With some search engines, it’s also possible to limit your ad’s exposure to selected regions of
cyberspace; you can target certain countries, specify the searcher’s natural language(s)
...even vary your investment level over time to adapt to any seasonality in your business.
Given this degree of control, the only way to lose your shirt with PPC advertising is to float an
ad at a relatively high bid price and then ignore it ...in which case you really have only
yourself to blame. (After all, inattention to metrics and fine-tuning can kill your offline
campaigns, too ...just more slowly.) But with a bit of judicious attention to the controls
provided, you should be able to make PPC pay its way for you quite nicely.

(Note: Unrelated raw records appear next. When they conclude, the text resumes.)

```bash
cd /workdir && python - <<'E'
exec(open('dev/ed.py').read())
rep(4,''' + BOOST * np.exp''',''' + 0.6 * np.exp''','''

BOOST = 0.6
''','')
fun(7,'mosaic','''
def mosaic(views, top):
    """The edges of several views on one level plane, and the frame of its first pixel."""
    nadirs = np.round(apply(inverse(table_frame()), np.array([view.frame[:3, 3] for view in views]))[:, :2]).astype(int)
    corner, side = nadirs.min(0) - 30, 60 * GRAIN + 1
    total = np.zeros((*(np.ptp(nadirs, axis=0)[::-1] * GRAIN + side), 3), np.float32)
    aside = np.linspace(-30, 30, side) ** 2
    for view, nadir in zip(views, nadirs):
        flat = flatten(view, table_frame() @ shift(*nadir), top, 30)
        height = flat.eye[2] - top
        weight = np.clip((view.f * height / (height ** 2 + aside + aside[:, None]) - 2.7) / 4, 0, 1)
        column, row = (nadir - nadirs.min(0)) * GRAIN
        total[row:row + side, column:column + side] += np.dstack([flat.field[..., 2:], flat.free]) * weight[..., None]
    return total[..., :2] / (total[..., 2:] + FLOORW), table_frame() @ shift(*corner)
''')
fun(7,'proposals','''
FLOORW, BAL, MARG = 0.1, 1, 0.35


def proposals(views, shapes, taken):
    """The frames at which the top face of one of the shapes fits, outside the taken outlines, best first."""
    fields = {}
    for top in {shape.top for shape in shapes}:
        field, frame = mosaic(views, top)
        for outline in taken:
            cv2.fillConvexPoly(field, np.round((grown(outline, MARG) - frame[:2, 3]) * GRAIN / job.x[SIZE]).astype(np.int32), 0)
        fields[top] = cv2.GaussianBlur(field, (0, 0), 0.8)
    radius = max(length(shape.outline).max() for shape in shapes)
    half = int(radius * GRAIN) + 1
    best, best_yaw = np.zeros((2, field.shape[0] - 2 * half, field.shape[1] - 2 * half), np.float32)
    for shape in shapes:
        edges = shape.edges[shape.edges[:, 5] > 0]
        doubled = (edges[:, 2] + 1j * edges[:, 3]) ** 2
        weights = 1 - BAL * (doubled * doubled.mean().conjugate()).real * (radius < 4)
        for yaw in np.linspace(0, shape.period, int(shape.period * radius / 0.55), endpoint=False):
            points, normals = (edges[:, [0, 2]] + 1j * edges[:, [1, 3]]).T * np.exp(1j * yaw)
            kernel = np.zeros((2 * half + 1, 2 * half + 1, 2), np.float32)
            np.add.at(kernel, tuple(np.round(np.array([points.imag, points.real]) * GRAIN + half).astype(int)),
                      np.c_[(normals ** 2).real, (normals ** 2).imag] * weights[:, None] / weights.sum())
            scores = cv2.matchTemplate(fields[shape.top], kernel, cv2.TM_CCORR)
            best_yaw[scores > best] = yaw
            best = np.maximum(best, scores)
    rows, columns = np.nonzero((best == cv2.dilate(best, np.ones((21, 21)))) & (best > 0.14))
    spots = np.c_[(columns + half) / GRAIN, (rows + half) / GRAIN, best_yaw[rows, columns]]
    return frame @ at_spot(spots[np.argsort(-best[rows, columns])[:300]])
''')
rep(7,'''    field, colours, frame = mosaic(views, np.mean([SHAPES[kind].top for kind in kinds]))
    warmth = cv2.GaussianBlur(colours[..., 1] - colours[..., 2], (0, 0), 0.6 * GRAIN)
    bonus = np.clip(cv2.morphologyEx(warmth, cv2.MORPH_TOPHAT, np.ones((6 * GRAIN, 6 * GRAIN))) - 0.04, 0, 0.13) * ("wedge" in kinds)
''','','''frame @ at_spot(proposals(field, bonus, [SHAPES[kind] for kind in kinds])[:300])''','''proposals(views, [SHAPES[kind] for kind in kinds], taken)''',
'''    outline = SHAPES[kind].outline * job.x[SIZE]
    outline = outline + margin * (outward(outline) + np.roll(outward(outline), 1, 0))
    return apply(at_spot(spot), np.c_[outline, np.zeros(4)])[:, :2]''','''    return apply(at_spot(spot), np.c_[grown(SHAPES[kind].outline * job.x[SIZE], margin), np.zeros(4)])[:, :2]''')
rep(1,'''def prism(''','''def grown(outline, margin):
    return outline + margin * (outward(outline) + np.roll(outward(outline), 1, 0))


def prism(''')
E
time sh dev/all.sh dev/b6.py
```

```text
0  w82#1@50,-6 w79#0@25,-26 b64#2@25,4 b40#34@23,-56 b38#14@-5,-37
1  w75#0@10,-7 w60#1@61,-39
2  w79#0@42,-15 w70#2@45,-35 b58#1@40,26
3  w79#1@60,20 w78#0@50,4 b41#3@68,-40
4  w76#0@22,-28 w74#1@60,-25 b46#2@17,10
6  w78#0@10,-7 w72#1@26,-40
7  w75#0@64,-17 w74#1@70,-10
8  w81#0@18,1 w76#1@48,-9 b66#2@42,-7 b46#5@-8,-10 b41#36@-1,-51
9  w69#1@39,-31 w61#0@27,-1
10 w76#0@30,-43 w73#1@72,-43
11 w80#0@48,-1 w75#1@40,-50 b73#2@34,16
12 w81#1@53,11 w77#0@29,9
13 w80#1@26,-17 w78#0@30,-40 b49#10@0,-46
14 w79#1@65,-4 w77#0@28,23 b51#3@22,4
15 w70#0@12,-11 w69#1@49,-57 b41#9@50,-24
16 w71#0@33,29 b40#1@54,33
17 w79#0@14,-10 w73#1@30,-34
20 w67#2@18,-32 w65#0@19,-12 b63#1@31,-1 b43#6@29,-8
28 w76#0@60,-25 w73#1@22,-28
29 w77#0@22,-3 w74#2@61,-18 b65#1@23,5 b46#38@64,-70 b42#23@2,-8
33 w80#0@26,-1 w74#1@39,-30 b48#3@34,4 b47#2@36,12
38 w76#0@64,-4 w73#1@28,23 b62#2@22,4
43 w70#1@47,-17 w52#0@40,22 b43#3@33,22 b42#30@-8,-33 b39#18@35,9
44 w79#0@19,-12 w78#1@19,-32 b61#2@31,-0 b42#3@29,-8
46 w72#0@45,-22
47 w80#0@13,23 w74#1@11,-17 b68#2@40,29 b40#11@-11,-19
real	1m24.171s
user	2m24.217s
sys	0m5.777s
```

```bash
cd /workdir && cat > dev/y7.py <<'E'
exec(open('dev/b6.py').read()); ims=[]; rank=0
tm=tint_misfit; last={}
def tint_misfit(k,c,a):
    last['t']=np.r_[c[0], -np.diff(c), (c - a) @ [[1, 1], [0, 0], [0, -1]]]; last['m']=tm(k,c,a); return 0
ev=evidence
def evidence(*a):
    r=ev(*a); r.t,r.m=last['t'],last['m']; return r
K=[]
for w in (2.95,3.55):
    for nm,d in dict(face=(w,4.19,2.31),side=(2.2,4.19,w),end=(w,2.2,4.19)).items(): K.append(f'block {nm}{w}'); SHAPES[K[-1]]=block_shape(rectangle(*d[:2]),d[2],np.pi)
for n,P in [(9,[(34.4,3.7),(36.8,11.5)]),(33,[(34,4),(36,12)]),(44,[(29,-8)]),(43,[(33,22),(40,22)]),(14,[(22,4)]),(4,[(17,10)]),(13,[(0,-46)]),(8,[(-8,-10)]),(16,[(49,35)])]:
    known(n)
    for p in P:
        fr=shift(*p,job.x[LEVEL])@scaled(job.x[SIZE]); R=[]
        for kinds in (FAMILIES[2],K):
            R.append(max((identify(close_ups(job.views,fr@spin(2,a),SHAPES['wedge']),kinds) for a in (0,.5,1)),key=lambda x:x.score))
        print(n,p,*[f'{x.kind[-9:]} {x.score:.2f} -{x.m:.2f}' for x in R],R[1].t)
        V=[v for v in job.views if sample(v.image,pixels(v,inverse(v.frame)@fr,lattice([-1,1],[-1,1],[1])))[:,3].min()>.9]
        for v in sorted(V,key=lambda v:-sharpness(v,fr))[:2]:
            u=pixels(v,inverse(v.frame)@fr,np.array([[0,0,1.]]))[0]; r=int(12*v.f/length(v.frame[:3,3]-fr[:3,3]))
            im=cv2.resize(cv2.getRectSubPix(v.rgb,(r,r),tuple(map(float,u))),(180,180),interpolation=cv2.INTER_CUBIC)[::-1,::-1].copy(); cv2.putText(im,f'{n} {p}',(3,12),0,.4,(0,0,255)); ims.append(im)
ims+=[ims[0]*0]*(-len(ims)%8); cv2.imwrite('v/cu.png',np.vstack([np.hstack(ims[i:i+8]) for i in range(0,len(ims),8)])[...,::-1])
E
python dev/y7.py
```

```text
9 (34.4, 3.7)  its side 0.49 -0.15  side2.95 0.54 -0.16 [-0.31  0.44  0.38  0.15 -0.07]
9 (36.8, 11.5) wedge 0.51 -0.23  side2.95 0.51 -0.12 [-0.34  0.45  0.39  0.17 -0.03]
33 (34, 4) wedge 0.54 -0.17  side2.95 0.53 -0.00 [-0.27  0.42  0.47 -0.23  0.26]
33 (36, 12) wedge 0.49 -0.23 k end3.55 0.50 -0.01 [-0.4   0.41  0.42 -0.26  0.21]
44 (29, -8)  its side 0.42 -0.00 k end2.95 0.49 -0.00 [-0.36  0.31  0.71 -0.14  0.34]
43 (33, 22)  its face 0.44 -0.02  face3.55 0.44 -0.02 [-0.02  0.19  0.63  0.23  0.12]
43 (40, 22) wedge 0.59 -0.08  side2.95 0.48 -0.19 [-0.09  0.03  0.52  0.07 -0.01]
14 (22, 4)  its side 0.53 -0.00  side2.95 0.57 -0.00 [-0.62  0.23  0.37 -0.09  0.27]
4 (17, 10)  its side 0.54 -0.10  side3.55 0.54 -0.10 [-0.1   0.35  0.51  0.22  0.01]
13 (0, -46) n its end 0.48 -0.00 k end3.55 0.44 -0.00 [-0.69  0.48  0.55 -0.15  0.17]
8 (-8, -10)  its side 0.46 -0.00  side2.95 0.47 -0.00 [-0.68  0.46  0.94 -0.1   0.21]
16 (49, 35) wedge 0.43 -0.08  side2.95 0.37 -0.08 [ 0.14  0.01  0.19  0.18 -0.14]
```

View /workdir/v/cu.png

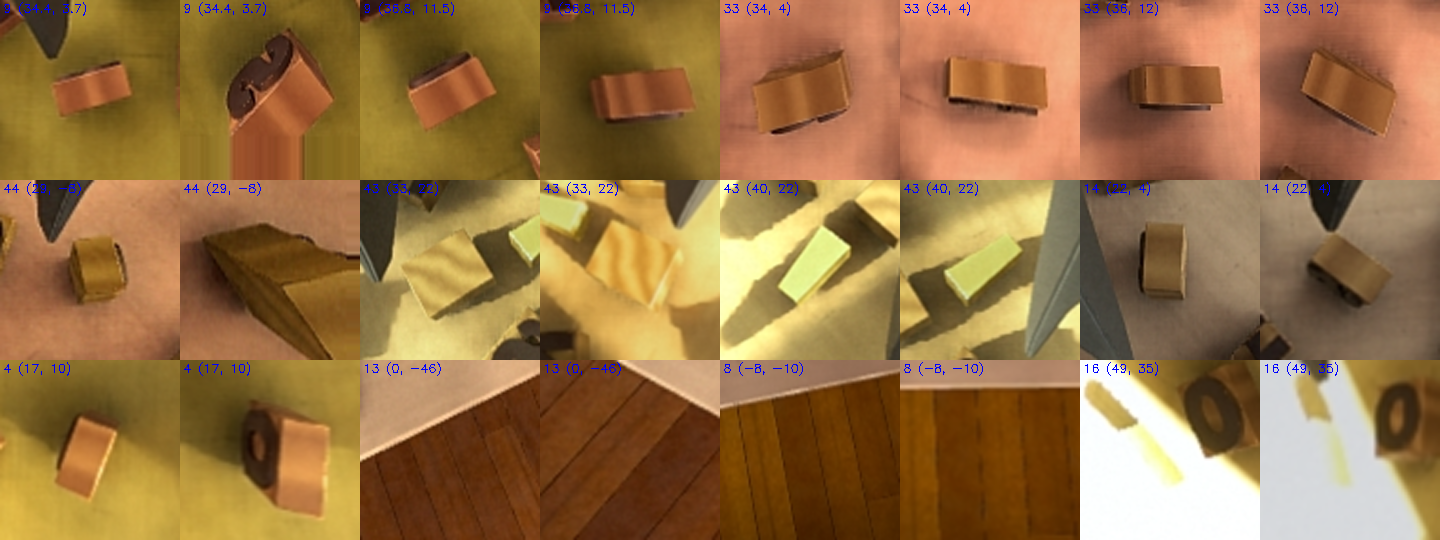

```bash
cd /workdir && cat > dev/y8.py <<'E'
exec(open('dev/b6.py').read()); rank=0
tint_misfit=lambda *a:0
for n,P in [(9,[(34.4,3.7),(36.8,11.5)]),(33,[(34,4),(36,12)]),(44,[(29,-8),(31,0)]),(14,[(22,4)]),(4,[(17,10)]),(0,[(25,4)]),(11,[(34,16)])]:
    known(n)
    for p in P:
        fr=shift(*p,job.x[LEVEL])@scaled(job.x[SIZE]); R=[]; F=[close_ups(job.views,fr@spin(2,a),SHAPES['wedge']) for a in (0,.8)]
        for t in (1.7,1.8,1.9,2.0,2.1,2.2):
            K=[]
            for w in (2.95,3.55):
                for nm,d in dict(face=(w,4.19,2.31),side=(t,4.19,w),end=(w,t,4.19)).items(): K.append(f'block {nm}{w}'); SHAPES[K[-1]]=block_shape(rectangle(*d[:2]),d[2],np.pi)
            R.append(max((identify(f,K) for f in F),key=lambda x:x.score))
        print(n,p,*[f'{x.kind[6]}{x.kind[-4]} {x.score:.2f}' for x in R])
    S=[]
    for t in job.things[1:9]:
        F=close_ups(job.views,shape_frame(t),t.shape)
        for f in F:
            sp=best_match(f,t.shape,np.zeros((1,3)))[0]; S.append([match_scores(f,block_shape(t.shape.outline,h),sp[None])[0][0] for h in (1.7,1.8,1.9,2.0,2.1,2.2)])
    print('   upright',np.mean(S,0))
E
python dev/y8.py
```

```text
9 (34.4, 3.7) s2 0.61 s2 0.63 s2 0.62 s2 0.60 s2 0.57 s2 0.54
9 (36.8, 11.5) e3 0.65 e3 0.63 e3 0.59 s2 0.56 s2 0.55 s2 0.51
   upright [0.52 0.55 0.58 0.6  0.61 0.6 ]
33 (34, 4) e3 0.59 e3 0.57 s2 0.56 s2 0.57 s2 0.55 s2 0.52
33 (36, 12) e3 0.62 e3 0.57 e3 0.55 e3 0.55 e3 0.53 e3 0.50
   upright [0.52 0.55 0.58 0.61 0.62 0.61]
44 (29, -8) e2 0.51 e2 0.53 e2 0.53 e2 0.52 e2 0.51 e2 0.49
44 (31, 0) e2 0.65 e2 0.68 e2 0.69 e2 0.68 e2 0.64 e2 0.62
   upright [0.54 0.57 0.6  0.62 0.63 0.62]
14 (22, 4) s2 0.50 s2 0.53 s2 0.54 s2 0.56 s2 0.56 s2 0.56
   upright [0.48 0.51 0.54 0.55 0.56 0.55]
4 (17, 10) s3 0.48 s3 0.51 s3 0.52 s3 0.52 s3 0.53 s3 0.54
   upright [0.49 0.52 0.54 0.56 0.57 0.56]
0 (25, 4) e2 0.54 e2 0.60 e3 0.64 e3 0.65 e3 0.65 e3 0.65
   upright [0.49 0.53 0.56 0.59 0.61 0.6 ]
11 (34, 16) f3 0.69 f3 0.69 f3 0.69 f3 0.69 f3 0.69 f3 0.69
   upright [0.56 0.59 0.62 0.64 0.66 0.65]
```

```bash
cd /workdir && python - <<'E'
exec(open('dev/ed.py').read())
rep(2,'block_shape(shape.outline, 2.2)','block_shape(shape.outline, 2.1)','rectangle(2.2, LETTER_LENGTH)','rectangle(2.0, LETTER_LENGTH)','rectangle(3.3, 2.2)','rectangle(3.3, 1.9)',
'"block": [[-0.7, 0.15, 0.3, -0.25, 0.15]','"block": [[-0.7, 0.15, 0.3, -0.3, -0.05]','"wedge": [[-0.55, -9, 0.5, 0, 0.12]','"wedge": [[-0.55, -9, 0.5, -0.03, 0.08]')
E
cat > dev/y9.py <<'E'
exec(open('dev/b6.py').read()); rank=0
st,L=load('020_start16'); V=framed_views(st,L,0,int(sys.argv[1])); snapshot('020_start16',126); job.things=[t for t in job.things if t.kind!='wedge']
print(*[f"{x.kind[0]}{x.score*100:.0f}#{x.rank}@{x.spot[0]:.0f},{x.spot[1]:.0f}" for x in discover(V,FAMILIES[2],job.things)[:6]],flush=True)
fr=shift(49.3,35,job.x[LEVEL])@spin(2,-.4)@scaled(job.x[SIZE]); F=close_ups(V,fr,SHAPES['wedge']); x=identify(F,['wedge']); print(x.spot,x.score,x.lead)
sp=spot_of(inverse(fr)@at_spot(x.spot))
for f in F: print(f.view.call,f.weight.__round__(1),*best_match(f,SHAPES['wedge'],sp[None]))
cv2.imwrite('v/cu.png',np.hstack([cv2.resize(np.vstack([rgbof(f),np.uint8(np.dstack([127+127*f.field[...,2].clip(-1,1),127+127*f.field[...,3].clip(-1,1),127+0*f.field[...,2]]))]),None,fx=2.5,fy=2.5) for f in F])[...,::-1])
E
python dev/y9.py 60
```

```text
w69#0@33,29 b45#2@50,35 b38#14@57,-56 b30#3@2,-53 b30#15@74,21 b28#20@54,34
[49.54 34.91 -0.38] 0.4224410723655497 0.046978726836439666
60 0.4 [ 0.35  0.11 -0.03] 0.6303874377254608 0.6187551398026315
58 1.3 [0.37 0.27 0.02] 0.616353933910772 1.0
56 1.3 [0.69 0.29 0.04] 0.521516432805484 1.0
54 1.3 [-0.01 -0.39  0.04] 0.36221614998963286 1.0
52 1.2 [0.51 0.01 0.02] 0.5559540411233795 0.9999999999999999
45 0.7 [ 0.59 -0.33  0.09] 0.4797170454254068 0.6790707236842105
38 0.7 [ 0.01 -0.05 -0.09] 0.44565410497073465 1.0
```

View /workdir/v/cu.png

Reach: Most of the more popular search engines “syndicate” their paid-search results to
some of the less popular engines. Google, for example, syndicates its results to AOL and
Ask.com; Yahoo to AltaVista, InfoSpace, CNN. Hence, even though you may not have considered, say, Ask an engine worth any real SEM attention by your company, you will nonetheless get its loyal searchers anyway by virtue of your PPC campaign on Google.

Relative ease of setup: This is a bit of a double-edged sword, since it may tend to
encourage that “set-it-&-forget-it” mentality. But the exciting fact is that you can open an
account, select and price keywords, post an ad, and literally see visitors starting to hit your
site ...all within as little as 10 minutes!